« D’ici fin mai, la plupart des compagnies mondiales seront en faillite. » Cette affirmation formulée par CAPA dans sa dernière analyse est totalement confirmée par l’IATA. Dans une nouvelle présentation liée à la crise du covid-19 publiée le 17 mars, l’association annonce que les trois quarts des compagnies ont moins de trois mois de liquidités pour couvrir leurs coûts. Elles devraient avoir besoin d’une aide globale atteignant entre 150 et 200 millions de dollars pour survivre aux semaines à venir.
Rappelant que seule une trentaine de compagnies étaient en bonne santé financière, l’IATA a également souligné que la plupart de ses membres avait un niveau de dettes élevé et des échéances de remboursement qui pourraient précipiter leur chute. Brian Pearce, chief economist de l’association, précise que, en moyenne, les compagnies ont débuté 2020 avec deux mois de liquidités, une moyenne qui s’applique dans toutes les régions. Ces réserves vont être rapidement dilapidées puisque les flottes sont clouées au sol, ne générant plus de chiffre d’affaires, et les avions qui volent encore sont à moitié vide, en raison de l’absence de demande et des mesures sanitaires appliquées en cabine.

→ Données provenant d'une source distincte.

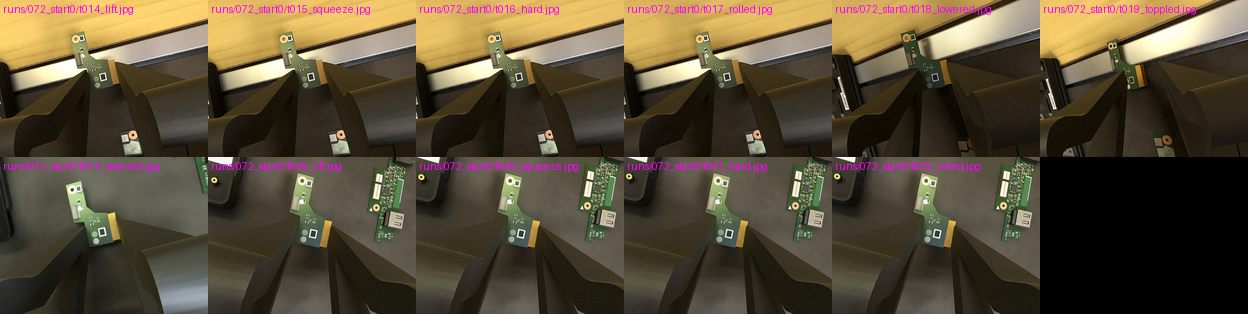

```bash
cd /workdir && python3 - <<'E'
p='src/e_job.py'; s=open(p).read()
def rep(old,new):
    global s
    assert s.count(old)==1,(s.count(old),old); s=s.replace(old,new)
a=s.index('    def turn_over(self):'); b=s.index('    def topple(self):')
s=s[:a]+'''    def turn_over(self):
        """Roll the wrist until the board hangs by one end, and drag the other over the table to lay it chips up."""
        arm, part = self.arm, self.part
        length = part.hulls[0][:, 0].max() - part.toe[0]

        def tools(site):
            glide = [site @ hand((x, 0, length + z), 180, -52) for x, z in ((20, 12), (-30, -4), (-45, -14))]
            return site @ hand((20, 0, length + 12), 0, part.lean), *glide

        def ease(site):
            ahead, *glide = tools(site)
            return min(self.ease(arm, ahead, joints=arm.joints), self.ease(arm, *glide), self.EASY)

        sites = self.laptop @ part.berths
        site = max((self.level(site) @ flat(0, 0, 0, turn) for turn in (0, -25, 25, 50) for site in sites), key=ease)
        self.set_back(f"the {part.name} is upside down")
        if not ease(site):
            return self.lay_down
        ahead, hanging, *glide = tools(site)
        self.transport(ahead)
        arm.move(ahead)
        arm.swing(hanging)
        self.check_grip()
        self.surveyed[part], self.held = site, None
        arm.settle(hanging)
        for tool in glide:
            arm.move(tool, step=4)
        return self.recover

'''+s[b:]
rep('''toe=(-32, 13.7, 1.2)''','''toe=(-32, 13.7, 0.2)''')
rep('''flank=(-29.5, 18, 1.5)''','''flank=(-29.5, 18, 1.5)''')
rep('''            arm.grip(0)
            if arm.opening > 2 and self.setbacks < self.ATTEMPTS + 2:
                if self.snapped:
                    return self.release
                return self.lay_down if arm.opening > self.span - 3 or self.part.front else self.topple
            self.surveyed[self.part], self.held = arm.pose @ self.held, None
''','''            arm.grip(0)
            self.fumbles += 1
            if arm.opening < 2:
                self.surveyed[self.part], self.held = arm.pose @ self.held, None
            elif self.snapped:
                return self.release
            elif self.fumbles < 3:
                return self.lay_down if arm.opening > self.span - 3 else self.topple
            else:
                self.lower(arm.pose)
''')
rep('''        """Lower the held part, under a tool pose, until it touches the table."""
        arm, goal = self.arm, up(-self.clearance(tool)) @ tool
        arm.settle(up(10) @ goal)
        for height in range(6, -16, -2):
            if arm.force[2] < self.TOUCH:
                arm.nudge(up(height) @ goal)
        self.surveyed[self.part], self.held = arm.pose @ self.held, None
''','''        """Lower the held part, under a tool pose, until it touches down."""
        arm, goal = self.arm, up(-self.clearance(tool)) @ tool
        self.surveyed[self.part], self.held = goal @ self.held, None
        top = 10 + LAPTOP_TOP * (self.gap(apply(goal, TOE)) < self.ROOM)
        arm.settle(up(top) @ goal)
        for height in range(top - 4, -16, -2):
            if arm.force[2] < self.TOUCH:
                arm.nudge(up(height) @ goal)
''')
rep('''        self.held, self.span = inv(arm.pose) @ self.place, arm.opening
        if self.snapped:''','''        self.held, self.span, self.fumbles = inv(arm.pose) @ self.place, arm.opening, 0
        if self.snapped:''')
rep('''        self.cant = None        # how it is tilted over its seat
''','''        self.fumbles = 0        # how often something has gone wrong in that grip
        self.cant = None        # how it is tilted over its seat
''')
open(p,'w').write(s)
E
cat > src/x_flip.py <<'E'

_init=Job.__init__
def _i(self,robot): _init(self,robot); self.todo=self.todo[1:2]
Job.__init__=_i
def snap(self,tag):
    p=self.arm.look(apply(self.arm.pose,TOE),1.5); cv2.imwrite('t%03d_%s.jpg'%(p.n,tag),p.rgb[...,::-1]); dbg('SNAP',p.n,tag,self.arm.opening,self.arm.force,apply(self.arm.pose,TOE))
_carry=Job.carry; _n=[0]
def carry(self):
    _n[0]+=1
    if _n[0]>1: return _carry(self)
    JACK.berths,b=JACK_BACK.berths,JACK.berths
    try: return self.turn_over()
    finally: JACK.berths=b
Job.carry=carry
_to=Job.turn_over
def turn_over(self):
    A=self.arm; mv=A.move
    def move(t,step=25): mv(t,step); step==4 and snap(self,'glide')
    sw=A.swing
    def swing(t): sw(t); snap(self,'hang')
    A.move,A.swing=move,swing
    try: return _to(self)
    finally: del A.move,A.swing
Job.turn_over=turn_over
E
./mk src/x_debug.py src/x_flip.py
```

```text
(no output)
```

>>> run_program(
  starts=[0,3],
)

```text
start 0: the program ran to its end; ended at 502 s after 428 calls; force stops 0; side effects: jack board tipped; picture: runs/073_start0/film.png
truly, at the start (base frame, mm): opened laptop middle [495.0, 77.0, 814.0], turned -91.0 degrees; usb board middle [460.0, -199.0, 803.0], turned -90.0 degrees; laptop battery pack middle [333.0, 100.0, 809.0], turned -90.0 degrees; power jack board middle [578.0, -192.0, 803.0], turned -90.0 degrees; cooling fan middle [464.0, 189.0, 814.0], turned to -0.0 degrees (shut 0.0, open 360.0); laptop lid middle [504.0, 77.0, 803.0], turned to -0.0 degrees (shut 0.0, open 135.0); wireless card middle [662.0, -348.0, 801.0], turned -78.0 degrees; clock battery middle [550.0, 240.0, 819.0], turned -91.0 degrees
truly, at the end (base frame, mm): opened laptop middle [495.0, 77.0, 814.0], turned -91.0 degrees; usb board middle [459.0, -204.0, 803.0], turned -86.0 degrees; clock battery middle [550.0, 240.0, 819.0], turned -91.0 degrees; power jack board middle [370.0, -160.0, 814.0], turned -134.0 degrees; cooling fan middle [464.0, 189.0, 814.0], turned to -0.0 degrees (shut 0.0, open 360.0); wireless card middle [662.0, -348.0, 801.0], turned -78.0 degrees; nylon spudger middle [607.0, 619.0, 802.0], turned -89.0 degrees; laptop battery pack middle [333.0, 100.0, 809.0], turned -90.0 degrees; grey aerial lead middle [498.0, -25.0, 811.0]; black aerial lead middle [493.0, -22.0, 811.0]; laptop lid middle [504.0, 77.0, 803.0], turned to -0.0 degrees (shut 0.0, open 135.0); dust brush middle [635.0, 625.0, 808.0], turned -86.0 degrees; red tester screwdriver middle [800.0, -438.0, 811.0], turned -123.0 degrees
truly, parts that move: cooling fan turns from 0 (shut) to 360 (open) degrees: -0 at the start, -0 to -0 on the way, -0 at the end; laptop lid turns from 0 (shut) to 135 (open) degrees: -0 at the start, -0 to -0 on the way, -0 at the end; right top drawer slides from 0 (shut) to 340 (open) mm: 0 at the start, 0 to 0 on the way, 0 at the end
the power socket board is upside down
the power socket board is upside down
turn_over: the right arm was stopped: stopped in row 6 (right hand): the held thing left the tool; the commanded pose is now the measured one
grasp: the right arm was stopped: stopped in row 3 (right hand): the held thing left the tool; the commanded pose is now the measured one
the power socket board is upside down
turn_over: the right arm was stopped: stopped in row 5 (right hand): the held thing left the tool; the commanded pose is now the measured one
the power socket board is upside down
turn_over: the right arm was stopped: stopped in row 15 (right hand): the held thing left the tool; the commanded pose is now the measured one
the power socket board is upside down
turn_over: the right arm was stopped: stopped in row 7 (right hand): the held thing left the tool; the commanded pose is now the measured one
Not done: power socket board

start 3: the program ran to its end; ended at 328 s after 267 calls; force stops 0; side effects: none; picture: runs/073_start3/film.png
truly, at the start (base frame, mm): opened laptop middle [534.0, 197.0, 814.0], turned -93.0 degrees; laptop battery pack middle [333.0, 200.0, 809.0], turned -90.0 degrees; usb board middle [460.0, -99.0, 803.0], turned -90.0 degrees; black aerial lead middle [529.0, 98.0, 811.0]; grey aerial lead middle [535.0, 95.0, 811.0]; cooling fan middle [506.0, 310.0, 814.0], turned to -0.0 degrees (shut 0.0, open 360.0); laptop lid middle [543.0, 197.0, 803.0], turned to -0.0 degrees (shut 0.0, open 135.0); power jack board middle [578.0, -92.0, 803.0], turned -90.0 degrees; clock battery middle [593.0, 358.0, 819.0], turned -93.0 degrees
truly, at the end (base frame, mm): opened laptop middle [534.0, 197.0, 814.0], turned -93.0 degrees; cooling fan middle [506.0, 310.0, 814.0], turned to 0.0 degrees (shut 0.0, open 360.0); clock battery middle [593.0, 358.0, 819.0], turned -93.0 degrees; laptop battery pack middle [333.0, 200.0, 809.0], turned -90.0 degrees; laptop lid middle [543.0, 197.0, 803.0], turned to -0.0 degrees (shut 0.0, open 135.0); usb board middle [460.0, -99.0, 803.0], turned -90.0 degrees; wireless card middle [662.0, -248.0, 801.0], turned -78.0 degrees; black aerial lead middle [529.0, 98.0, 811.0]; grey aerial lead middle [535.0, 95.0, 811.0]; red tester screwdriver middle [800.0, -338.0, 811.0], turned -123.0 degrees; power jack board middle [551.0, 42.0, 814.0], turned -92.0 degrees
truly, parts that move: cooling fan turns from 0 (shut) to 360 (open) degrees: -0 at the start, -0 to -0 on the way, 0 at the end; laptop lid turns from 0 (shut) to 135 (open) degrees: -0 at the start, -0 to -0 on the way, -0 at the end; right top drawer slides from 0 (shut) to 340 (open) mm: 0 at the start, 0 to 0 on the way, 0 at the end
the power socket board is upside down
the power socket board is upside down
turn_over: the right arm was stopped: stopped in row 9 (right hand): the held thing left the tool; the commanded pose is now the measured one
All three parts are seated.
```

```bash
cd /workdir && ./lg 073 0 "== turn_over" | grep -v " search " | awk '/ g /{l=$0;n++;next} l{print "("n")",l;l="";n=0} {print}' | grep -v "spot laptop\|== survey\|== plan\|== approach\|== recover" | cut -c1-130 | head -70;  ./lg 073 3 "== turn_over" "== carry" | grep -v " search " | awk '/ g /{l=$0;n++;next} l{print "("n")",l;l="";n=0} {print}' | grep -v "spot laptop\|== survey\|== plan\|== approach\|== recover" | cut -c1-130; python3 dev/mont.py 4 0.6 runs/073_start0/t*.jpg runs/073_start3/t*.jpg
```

Le scénario évoqué le 5 mars d’un manque à gagner de 113 milliards de dollars dans la pire des situations a donc volé en éclat. La crise a pris une tournure que personne n’imaginait alors : rien qu’en Europe, Transavia France, Brussels Airlines, Austrian Airways, LOT, airbaltic ont suspendu leurs opérations, quand les autres compagnies ont réduit de 80% à 90% leur programme de vols pour s’adapter à la fois à la désertion des passagers et aux restrictions de voyage imposées de façon unilatérale par les différents pays. La situation se détériore tout aussi rapidement dans le reste du monde.
Alexandre de Juniac, le directeur général de l’IATA, a bien accueilli les premières mesures de soulagement annoncées, notamment par l’Europe et les Etats-Unis, avec la levée de la règle des 80% d’utilisation des slots. Les compagnies demandent toutefois que la suspension soit prolongée jusqu’à la fin de la saison été – actuellement, elle est valable jusqu’à la fin du mois de mai aux Etats-Unis et jusqu’à la fin du mois de juin en Europe.
L’IATA demande par ailleurs que la crise du covid-19 soit reconnue comme situation exceptionnelle par l’Union européenne donc que la directive EU261 (sur la compensation des passagers dont le voyage est annulé) ne s’applique pas.
Mais cela ne suffira pas. L’IATA demande également un effort des aéroports avec une réduction des charges appliquées. Aéroports de Paris a déjà fait un geste en faveur des compagnies en ne facturant plus les frais de parking des appareils immobilisés sur ses plateformes, tout en lançant un nouveau plan de réduction des coûts pour lui aussi faire face à la crise.
Mais le gros de l’effort viendra certainement des gouvernements. L’association leur demande « d’éviter une catastrophe industrielle » en soutenant financièrement les compagnies aériennes, directement, par des prêts ou des garanties sur les prêts (pour lever les réticences des banques à étendre les lignes de crédit) et par des réductions des taxes (par exemple celles appliquées spécifiquement au transport aérien ou les charges sociales). L’Italie a déjà agi avec un programme de soutien à ses aéroports et de nationalisation d’Alitalia. La Suède et le Danemark ont également convenu de soutenir SAS avec des garanties sur 3 milliards de couronnes (270 millions d’euros), en précisant qu’il s’agissait d’un premier pas.
« Le temps est un facteur essentiel. Les gouvernements ne peuvent pas adopter une approche attentiste. Nous avons vu à quel point et à quelle vitesse la situation s’est détériorée dans le monde entier. Ils doivent agir maintenant et de manière décisive », commente Alexandre de Juniac. Le cabinet CAPA prévient quant à lui que les aides ne doivent pas profiter uniquement aux compagnies nationales ou avec un fort pouvoir de lobbying (comme aux Etats-Unis), au risque de se retrouver avec un transport aérien profondément modifié en sortant de la crise et considérablement appauvri de ses compagnies privées, avec une concurrence très réduite.